Çelik, gümüş veya altından yapılmış özel akupunktur iğnelerinin belli akupunktur noktalarına batırılması ile yapılan tedaviye, akupunktur tedavisi denir.
Akupunktur iğneleri ile belli noktalara uygulama yapıldığında, o noktalardan beyne uyarı gider. Bu uyarılar sonunda beyin ve uygulanan bölgeden salınan bir takım salgılar, gerekli tedavinin oluşmasını sağlar.

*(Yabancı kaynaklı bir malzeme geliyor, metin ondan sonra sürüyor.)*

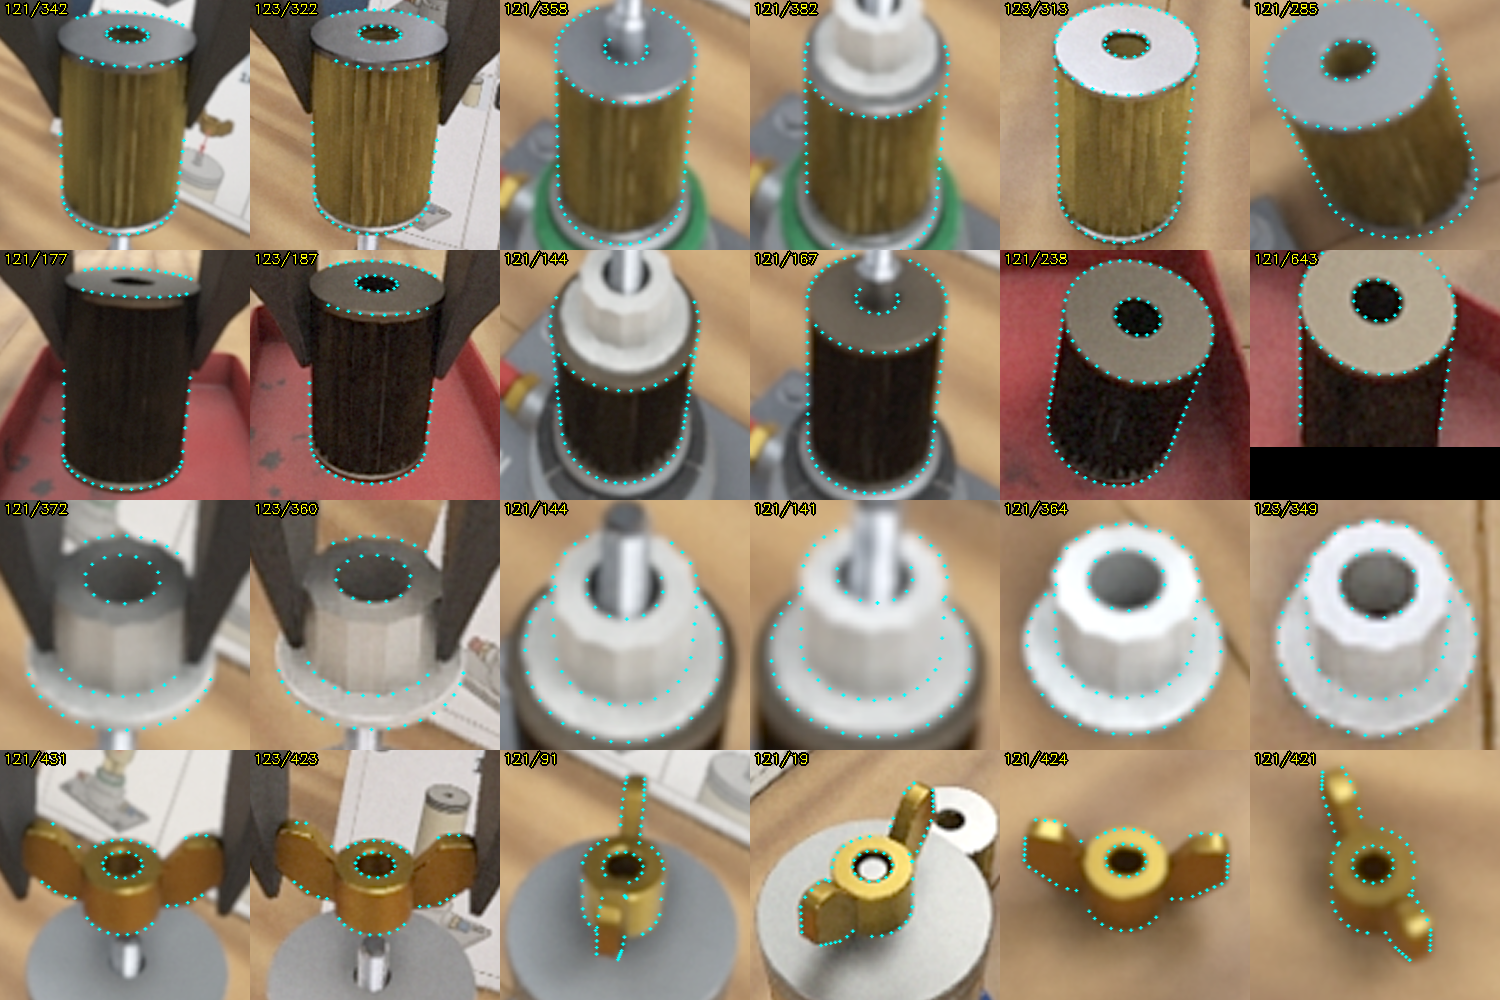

Akupunktur’un tarihçesi, 3.000 yıl öncesine kadar uzanır. Çin’den köken alan bu tedavi dalı, bugün artık tüm dünyada ve ülkemizde, Tıp Fakülteleri’nde eğitimi verilen bir tıp disiplinidir.
Akupunktur tedavisi için en çok kullanılanı çelik iğnelerdir. Bu iğneler hemen hemen kıl inceliğindedir. Bu özel iğneler cilt altı veya kas içine batırılarak uygulanır
Çoğunlukla akupunktur iğneleri uygulandıktan sonra hasta genellikle sakin bir kabin veya odada 15 ile 45 dakika yatarak tedavi edilir.
Akupunkturda seansların sayısı hastalığın tipi, süresi ve hastanın yaşına göre farklılık gösterir. Bu 3 ila 30 seans hatta daha uzadığı durumlarda olabilir.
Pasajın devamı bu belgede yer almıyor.